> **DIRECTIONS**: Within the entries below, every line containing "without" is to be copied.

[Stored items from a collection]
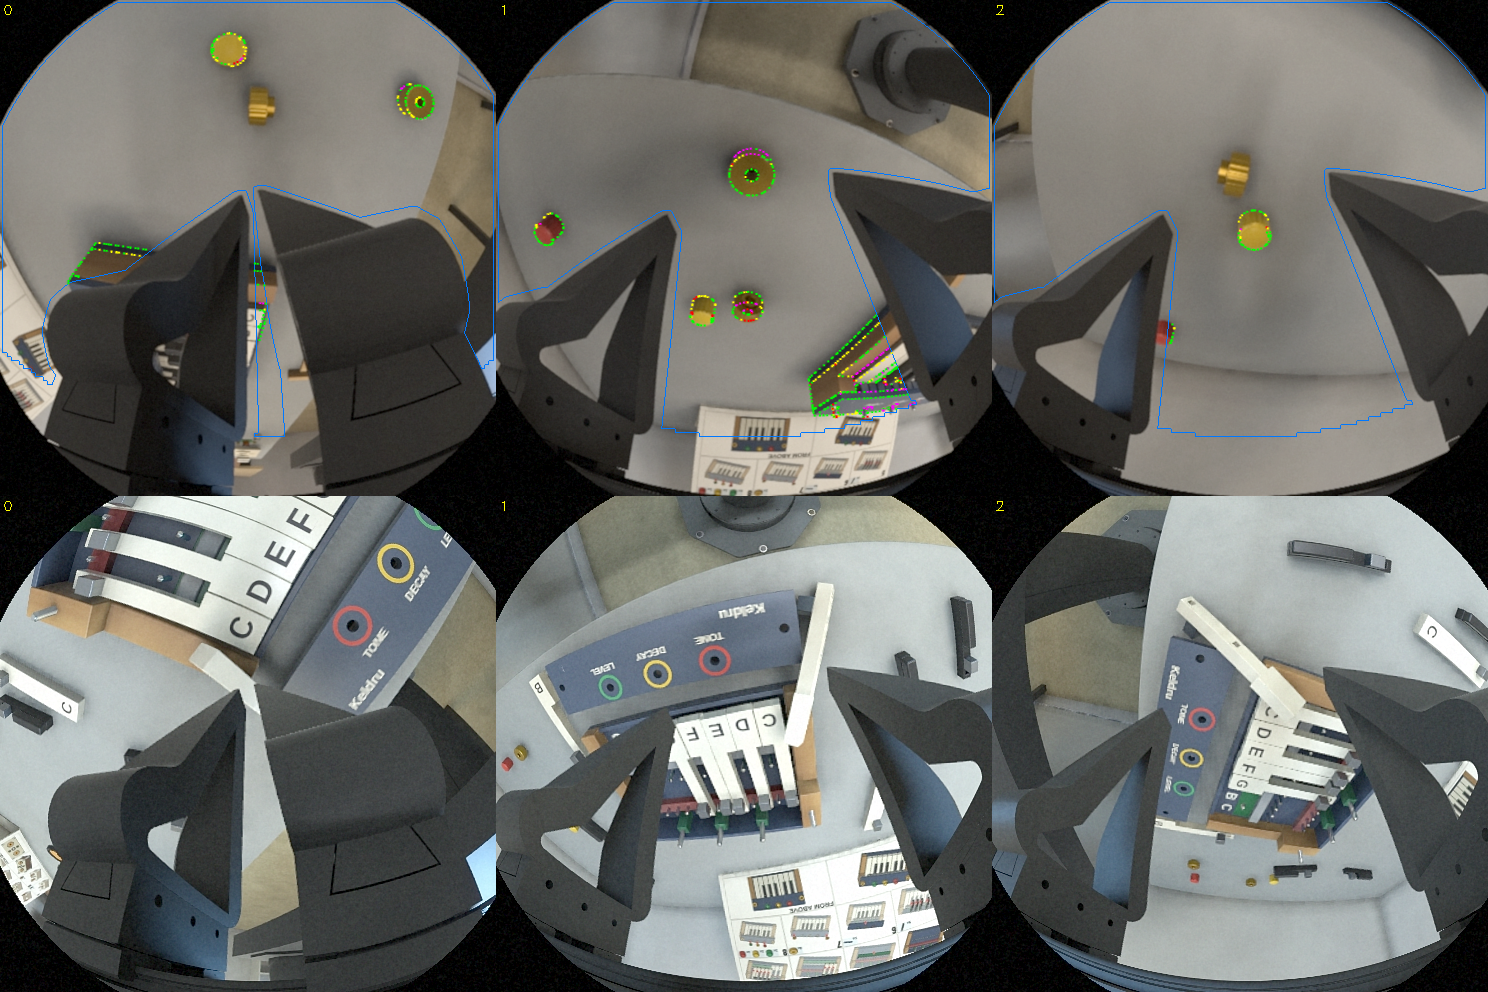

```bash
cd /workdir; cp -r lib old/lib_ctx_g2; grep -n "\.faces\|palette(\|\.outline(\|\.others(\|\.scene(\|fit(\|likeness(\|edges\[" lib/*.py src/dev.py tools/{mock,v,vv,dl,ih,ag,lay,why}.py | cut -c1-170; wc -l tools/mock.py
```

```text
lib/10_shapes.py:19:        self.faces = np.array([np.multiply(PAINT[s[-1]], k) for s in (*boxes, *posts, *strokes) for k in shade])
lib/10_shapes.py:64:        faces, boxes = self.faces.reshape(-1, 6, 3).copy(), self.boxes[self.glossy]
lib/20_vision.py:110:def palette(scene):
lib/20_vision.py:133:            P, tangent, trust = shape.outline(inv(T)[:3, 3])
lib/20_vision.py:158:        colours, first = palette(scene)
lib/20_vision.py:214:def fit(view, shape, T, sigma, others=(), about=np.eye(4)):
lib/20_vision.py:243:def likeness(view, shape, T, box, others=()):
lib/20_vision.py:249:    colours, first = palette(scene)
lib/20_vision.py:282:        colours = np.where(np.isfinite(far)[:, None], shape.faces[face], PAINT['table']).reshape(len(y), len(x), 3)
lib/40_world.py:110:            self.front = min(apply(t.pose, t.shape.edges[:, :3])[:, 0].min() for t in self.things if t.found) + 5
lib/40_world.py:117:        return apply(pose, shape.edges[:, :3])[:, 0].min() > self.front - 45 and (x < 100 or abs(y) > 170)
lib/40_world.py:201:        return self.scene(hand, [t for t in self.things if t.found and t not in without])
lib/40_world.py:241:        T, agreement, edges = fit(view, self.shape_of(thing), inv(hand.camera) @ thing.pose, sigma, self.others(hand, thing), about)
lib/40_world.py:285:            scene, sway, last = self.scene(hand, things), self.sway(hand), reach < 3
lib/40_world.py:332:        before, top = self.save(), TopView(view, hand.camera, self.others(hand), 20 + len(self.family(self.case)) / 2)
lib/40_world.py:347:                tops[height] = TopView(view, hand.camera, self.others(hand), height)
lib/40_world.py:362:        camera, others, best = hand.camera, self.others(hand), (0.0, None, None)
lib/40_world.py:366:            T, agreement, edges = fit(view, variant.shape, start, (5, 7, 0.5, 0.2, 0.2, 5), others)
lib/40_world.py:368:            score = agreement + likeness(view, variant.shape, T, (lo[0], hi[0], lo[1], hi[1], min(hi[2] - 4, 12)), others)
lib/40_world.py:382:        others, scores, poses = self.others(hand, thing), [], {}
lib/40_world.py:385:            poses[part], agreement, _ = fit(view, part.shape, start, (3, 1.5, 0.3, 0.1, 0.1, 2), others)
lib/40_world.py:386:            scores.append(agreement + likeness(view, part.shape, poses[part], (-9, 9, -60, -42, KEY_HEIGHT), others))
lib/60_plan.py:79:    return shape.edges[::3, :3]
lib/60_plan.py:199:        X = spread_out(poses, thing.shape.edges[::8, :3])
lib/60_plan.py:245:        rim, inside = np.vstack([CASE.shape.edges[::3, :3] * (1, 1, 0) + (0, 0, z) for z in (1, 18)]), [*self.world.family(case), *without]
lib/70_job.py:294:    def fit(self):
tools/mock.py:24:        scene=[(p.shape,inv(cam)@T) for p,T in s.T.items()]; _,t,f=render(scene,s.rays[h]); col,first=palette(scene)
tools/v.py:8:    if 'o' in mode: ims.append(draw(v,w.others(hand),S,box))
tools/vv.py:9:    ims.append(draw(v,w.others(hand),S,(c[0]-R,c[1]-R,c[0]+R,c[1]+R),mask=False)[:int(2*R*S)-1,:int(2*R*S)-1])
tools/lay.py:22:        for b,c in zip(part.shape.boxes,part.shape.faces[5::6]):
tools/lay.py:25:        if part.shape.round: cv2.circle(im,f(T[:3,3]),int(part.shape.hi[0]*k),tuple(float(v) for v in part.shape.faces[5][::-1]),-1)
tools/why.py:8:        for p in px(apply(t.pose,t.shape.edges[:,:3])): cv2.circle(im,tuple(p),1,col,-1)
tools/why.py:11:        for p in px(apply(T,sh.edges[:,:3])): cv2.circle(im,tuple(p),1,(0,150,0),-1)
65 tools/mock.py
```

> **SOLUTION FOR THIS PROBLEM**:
lib/40_world.py:201:        return self.scene(hand, [t for t in self.things if t.found and t not in without])
lib/60_plan.py:245:        rim, inside = np.vstack([CASE.shape.edges[::3, :3] * (1, 1, 0) + (0, 0, z) for z in (1, 18)]), [*self.world.family(case), *without]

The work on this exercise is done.